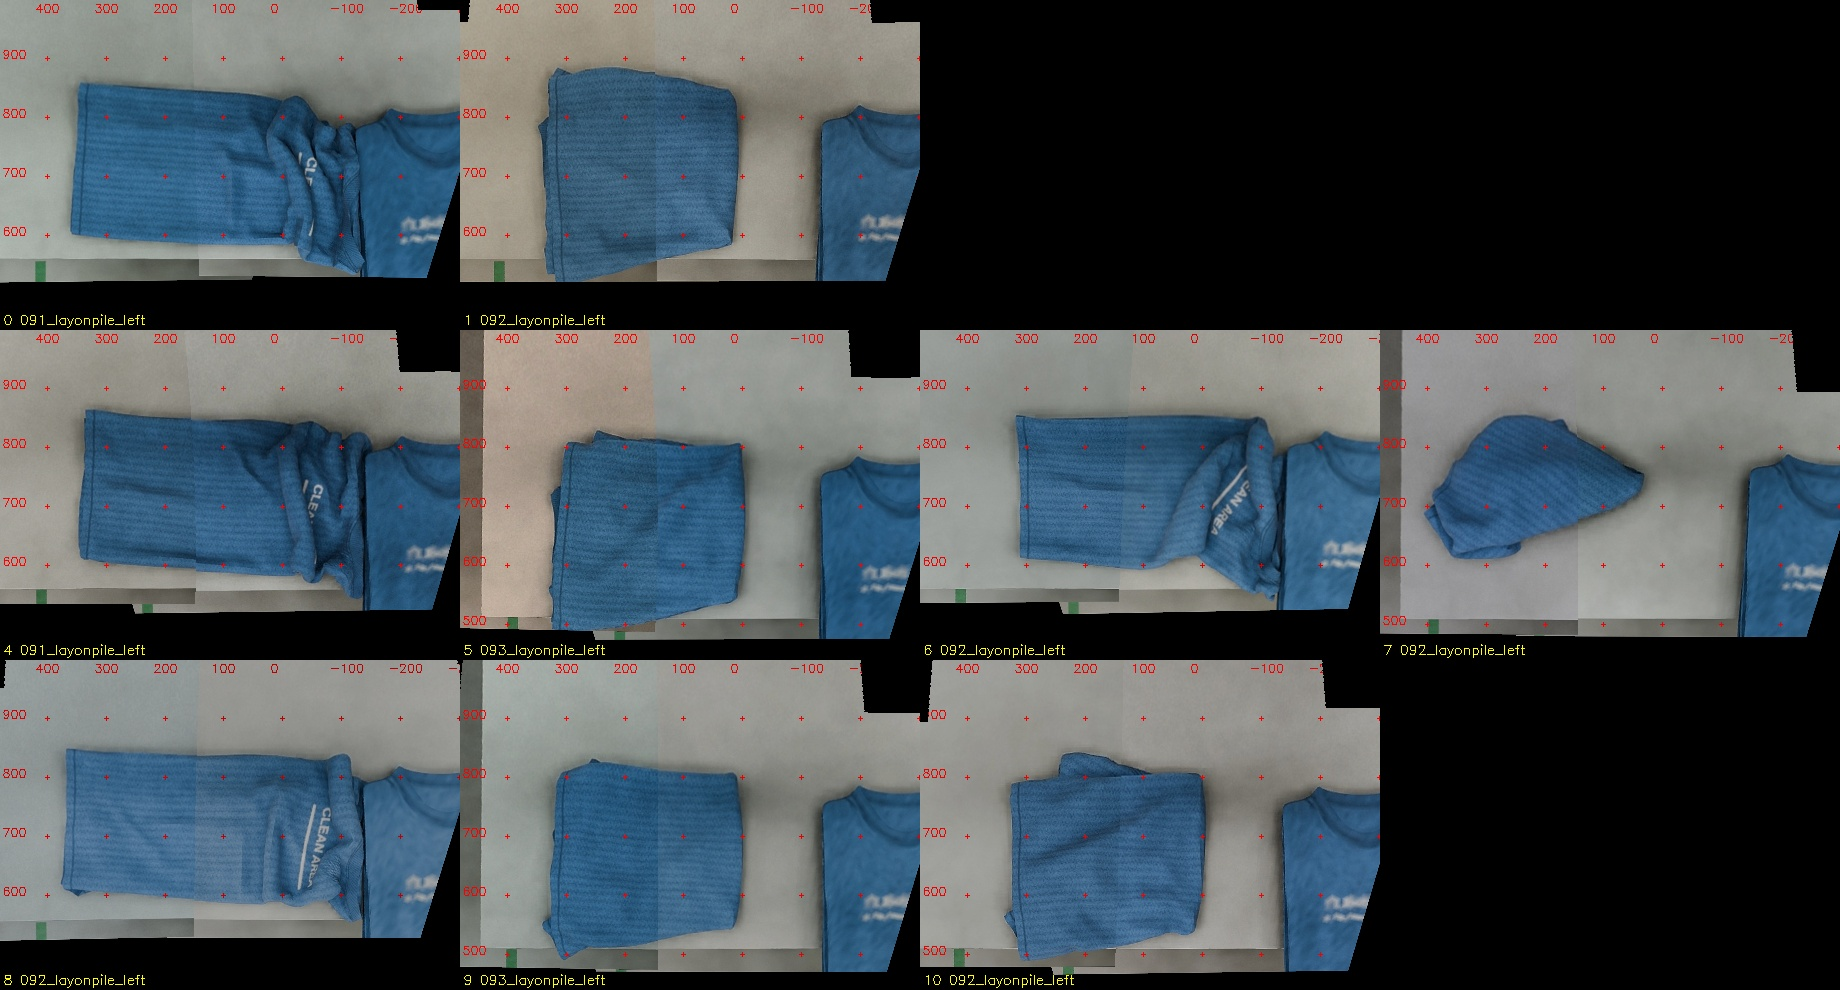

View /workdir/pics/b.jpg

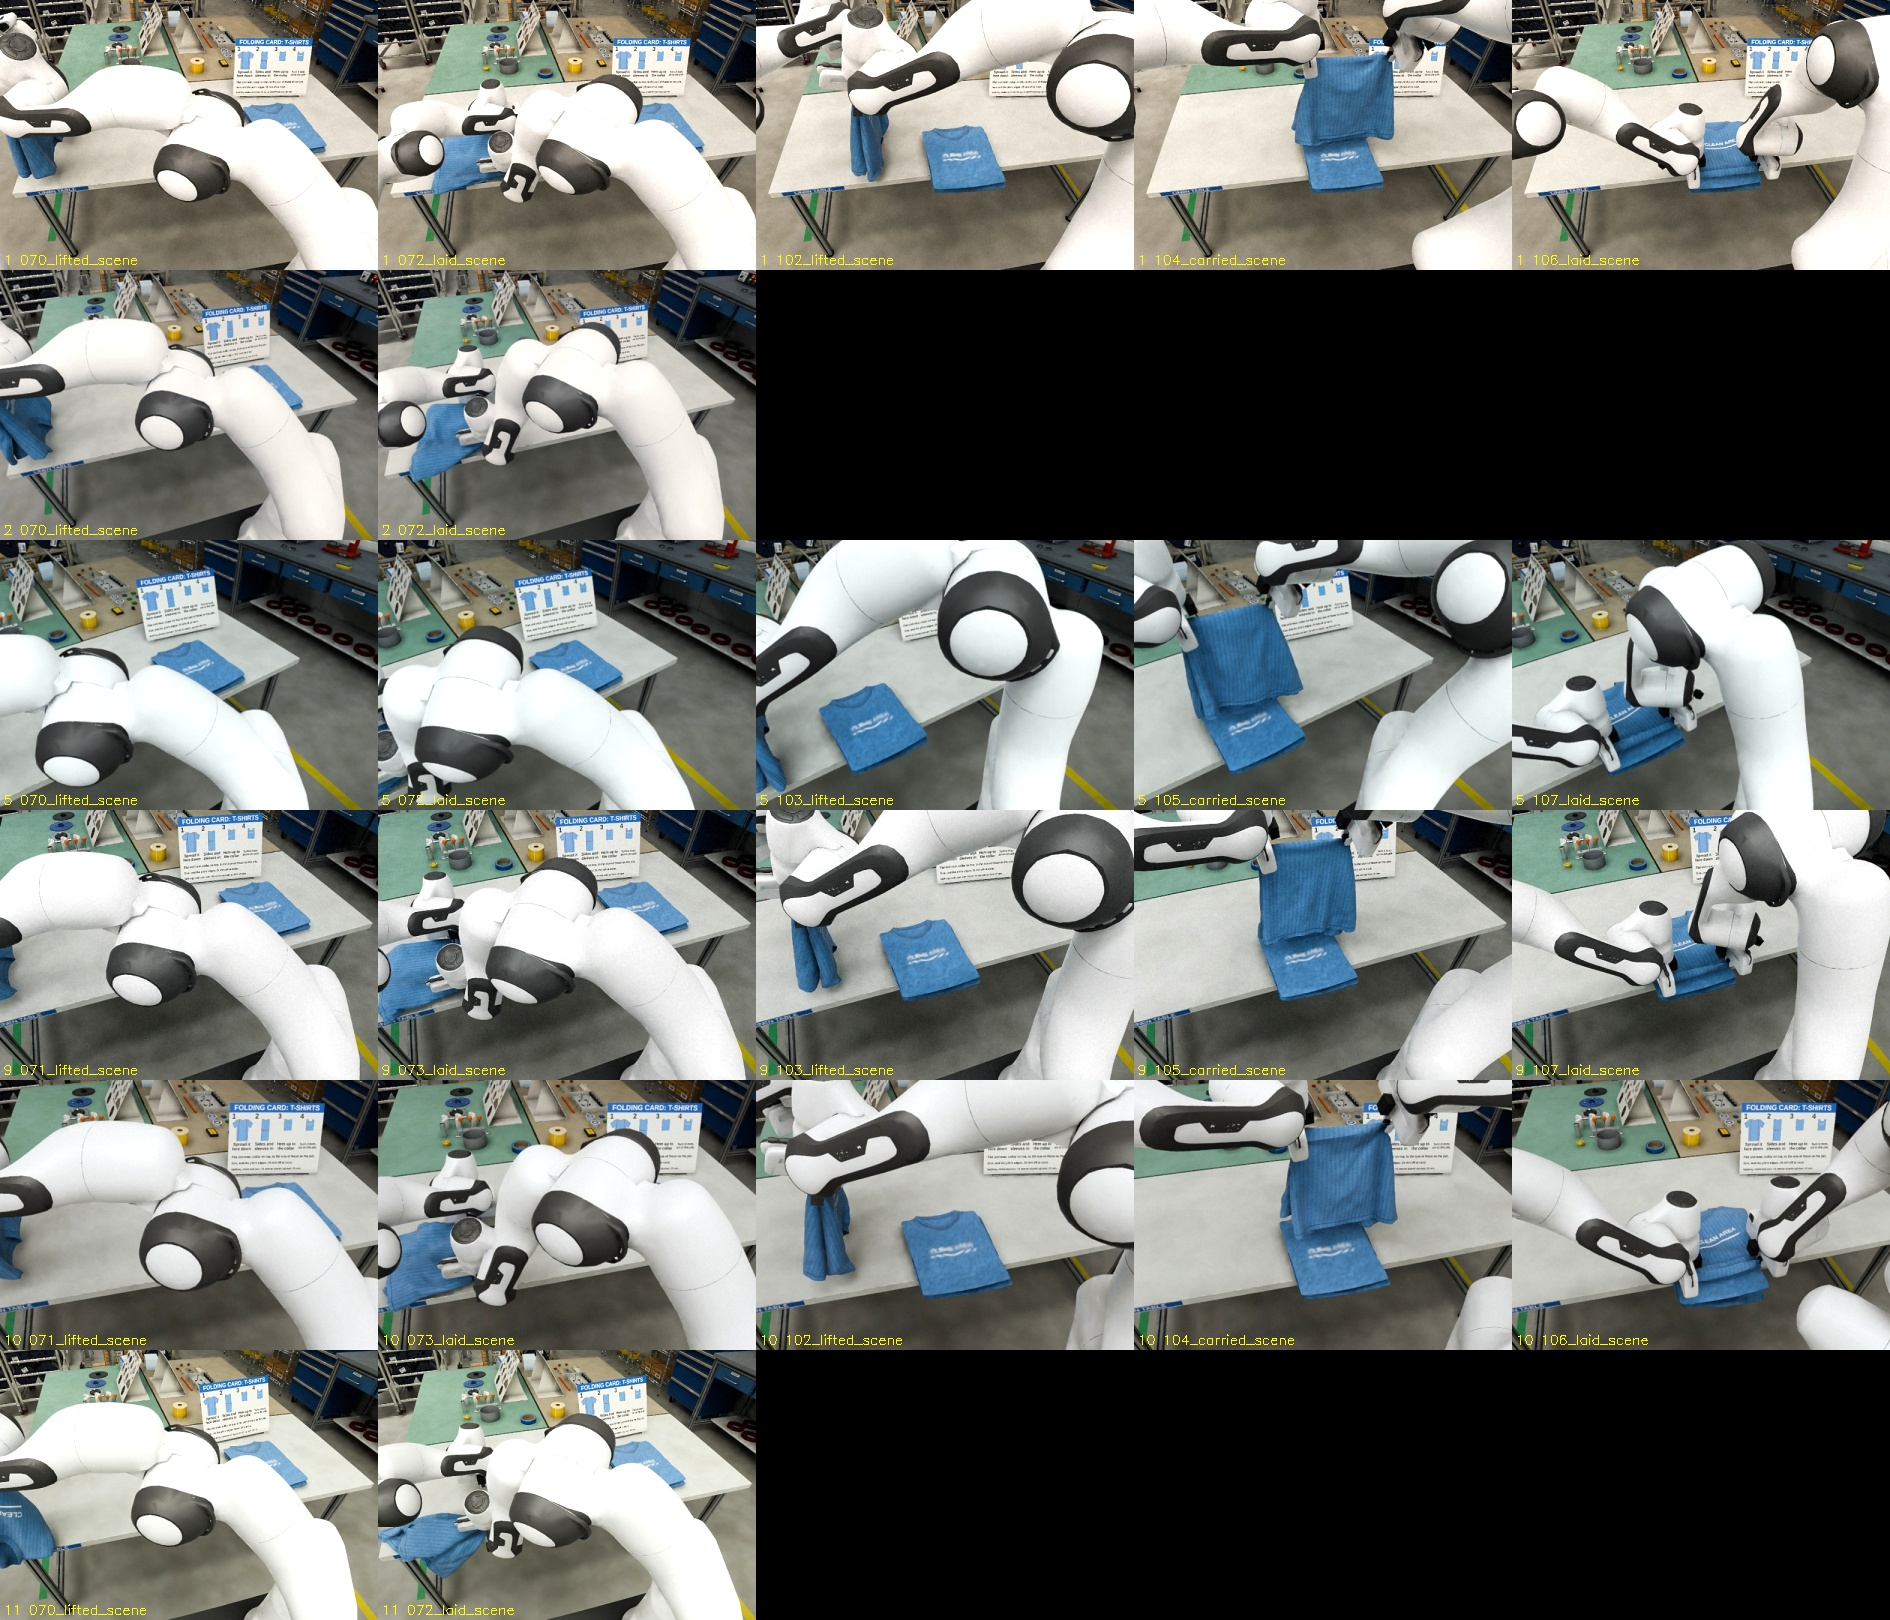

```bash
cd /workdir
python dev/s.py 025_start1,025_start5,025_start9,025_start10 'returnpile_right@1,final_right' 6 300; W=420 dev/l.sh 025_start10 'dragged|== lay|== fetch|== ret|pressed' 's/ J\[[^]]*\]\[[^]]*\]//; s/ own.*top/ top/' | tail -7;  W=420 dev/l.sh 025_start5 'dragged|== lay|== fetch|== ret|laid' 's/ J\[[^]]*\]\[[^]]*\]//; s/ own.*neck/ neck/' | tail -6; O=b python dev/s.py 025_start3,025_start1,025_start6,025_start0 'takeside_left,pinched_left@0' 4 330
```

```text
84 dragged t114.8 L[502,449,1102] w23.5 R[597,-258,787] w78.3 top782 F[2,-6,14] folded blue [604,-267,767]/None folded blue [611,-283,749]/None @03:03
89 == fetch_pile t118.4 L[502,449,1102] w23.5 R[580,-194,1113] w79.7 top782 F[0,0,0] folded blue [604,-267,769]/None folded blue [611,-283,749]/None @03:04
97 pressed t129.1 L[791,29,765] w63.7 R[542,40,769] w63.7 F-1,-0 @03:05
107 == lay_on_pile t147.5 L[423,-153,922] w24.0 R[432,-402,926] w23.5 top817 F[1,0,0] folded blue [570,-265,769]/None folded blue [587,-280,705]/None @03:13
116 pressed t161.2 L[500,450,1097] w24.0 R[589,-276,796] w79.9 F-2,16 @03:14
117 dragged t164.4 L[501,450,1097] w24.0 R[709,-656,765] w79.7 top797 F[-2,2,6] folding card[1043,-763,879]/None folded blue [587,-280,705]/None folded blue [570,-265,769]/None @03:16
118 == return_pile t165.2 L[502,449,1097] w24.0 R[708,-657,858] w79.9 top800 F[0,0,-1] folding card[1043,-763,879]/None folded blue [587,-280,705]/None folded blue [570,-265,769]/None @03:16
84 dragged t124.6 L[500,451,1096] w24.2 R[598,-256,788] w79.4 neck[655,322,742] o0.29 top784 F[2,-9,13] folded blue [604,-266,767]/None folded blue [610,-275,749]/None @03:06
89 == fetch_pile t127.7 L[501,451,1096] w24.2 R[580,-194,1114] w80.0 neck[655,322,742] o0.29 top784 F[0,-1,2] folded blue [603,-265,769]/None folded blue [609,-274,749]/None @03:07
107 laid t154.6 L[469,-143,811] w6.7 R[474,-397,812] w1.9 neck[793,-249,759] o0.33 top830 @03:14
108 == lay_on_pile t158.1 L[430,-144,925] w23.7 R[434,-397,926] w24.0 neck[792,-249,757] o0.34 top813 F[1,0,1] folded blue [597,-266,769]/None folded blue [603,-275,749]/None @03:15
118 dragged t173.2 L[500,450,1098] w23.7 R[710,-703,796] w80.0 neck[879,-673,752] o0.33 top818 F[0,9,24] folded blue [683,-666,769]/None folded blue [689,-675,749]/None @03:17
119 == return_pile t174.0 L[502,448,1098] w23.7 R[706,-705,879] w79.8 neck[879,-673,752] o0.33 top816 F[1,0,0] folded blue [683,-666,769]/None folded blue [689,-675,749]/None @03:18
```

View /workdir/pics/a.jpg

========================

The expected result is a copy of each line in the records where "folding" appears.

117 dragged t164.4 L[501,450,1097] w24.0 R[709,-656,765] w79.7 top797 F[-2,2,6] folding card[1043,-763,879]/None folded blue [587,-280,705]/None folded blue [570,-265,769]/None @03:16
118 == return_pile t165.2 L[502,449,1097] w24.0 R[708,-657,858] w79.9 top800 F[0,0,-1] folding card[1043,-763,879]/None folded blue [587,-280,705]/None folded blue [570,-265,769]/None @03:16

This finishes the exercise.